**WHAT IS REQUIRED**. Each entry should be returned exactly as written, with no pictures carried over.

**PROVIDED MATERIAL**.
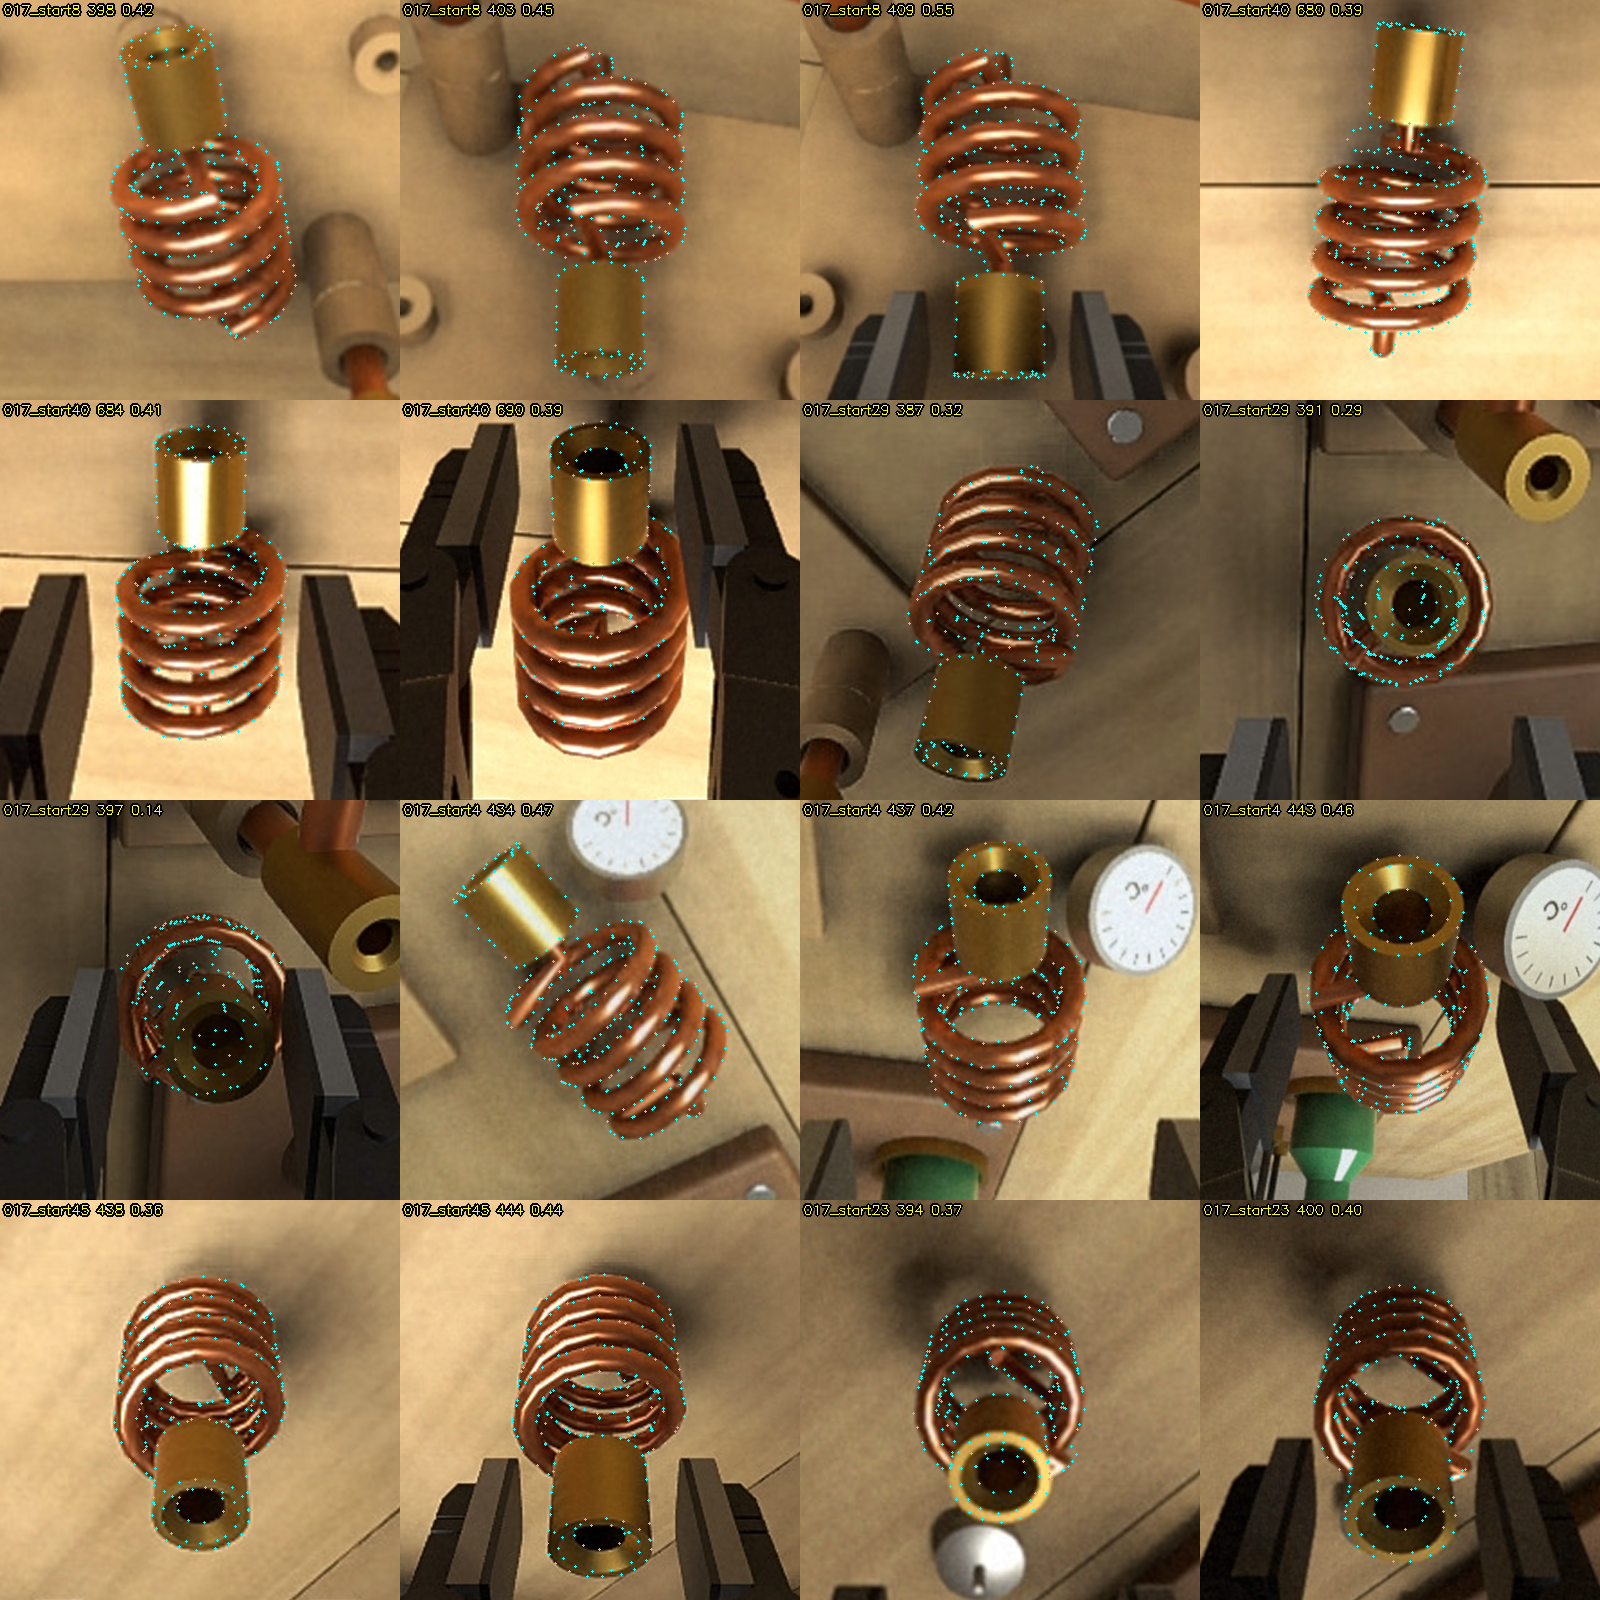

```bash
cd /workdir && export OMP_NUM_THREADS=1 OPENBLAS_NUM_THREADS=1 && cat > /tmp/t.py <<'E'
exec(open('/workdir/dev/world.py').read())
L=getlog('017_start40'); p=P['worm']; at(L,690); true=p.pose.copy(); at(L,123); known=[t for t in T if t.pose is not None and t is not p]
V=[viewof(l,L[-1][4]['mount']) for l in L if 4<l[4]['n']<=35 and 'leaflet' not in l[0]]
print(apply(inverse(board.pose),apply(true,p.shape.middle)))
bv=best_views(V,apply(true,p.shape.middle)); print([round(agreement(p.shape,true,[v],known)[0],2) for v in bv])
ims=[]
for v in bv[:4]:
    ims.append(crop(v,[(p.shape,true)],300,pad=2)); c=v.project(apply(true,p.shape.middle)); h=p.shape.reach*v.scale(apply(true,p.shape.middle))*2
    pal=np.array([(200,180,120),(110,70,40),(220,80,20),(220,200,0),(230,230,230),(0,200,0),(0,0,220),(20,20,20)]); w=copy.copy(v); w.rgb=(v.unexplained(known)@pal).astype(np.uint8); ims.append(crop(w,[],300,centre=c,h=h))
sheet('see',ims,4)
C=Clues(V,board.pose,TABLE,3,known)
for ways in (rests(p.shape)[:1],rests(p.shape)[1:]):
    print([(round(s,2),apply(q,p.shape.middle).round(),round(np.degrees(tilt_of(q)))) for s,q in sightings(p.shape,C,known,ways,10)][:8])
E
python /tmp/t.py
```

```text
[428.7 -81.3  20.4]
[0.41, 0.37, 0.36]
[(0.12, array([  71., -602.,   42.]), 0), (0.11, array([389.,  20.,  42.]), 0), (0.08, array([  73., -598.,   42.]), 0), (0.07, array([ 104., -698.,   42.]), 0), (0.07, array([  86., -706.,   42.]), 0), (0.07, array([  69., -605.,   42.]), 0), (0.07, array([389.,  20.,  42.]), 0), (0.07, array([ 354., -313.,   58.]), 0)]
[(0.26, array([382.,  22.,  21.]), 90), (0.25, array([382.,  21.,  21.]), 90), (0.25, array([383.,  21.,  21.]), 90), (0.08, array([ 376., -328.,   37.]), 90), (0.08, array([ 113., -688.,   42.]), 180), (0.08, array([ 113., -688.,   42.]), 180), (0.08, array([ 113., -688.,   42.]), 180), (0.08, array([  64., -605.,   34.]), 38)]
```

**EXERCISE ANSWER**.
```bash
cd /workdir && export OMP_NUM_THREADS=1 OPENBLAS_NUM_THREADS=1 && cat > /tmp/t.py <<'E'
exec(open('/workdir/dev/world.py').read())
L=getlog('017_start40'); p=P['worm']; at(L,690); true=p.pose.copy(); at(L,123); known=[t for t in T if t.pose is not None and t is not p]
V=[viewof(l,L[-1][4]['mount']) for l in L if 4<l[4]['n']<=35 and 'leaflet' not in l[0]]
print(apply(inverse(board.pose),apply(true,p.shape.middle)))
bv=best_views(V,apply(true,p.shape.middle)); print([round(agreement(p.shape,true,[v],known)[0],2) for v in bv])
ims=[]
for v in bv[:4]:
    ims.append(crop(v,[(p.shape,true)],300,pad=2)); c=v.project(apply(true,p.shape.middle)); h=p.shape.reach*v.scale(apply(true,p.shape.middle))*2
    pal=np.array([(200,180,120),(110,70,40),(220,80,20),(220,200,0),(230,230,230),(0,200,0),(0,0,220),(20,20,20)]); w=copy.copy(v); w.rgb=(v.unexplained(known)@pal).astype(np.uint8); ims.append(crop(w,[],300,centre=c,h=h))
sheet('see',ims,4)
C=Clues(V,board.pose,TABLE,3,known)
for ways in (rests(p.shape)[:1],rests(p.shape)[1:]):
    print([(round(s,2),apply(q,p.shape.middle).round(),round(np.degrees(tilt_of(q)))) for s,q in sightings(p.shape,C,known,ways,10)][:8])
E
python /tmp/t.py
```

```text
[428.7 -81.3  20.4]
[0.41, 0.37, 0.36]
[(0.12, array([  71., -602.,   42.]), 0), (0.11, array([389.,  20.,  42.]), 0), (0.08, array([  73., -598.,   42.]), 0), (0.07, array([ 104., -698.,   42.]), 0), (0.07, array([  86., -706.,   42.]), 0), (0.07, array([  69., -605.,   42.]), 0), (0.07, array([389.,  20.,  42.]), 0), (0.07, array([ 354., -313.,   58.]), 0)]
[(0.26, array([382.,  22.,  21.]), 90), (0.25, array([382.,  21.,  21.]), 90), (0.25, array([383.,  21.,  21.]), 90), (0.08, array([ 376., -328.,   37.]), 90), (0.08, array([ 113., -688.,   42.]), 180), (0.08, array([ 113., -688.,   42.]), 180), (0.08, array([ 113., -688.,   42.]), 180), (0.08, array([  64., -605.,   34.]), 38)]
```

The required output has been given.